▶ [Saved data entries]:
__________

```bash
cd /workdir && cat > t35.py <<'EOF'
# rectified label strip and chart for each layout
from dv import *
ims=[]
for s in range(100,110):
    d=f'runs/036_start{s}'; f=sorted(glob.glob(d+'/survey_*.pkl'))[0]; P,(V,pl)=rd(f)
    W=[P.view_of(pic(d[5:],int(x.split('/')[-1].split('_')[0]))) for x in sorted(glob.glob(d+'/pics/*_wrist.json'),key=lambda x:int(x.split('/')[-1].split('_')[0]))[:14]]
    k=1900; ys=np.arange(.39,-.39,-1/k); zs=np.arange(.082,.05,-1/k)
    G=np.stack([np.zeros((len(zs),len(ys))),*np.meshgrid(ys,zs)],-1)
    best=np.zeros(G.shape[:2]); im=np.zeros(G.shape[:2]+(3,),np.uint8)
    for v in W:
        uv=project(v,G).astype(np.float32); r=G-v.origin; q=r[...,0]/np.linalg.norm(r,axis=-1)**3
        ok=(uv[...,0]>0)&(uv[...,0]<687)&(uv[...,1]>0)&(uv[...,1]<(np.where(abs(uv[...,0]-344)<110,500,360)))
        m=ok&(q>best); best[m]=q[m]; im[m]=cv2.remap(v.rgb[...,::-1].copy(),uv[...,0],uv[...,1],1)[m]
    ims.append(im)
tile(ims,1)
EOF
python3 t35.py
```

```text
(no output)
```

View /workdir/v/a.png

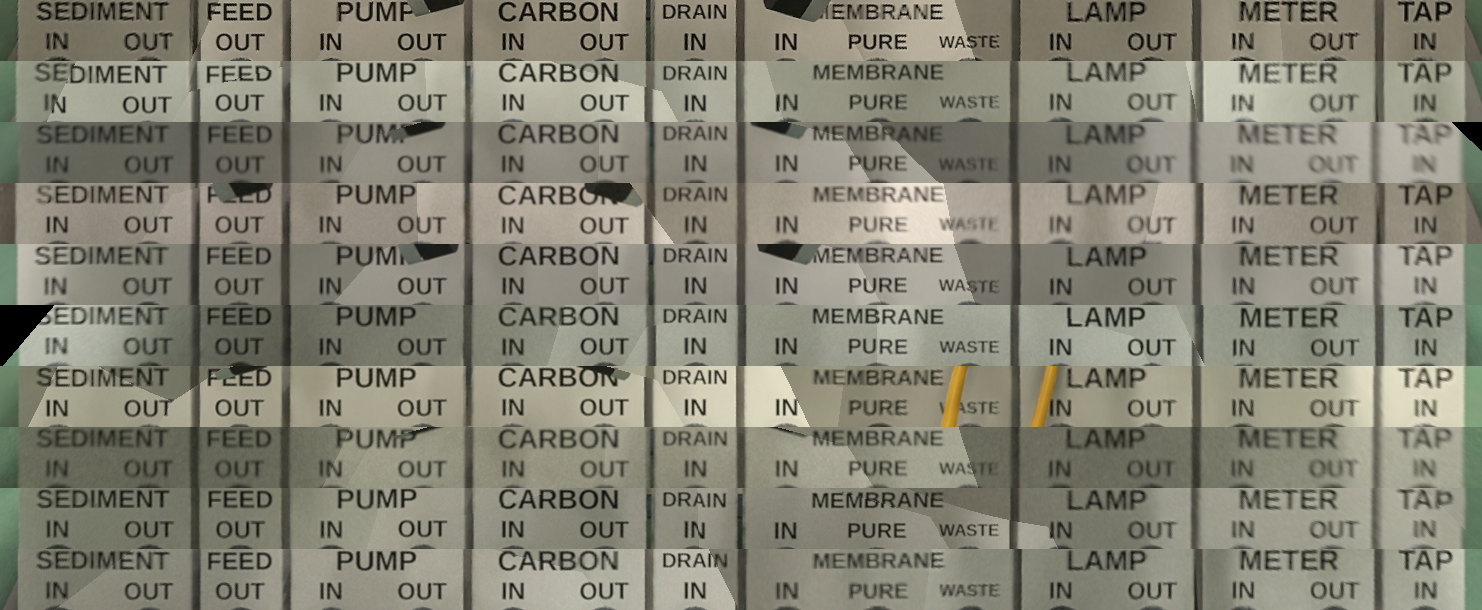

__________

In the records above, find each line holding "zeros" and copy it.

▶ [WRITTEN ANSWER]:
    G=np.stack([np.zeros((len(zs),len(ys))),*np.meshgrid(ys,zs)],-1)
    best=np.zeros(G.shape[:2]); im=np.zeros(G.shape[:2]+(3,),np.uint8)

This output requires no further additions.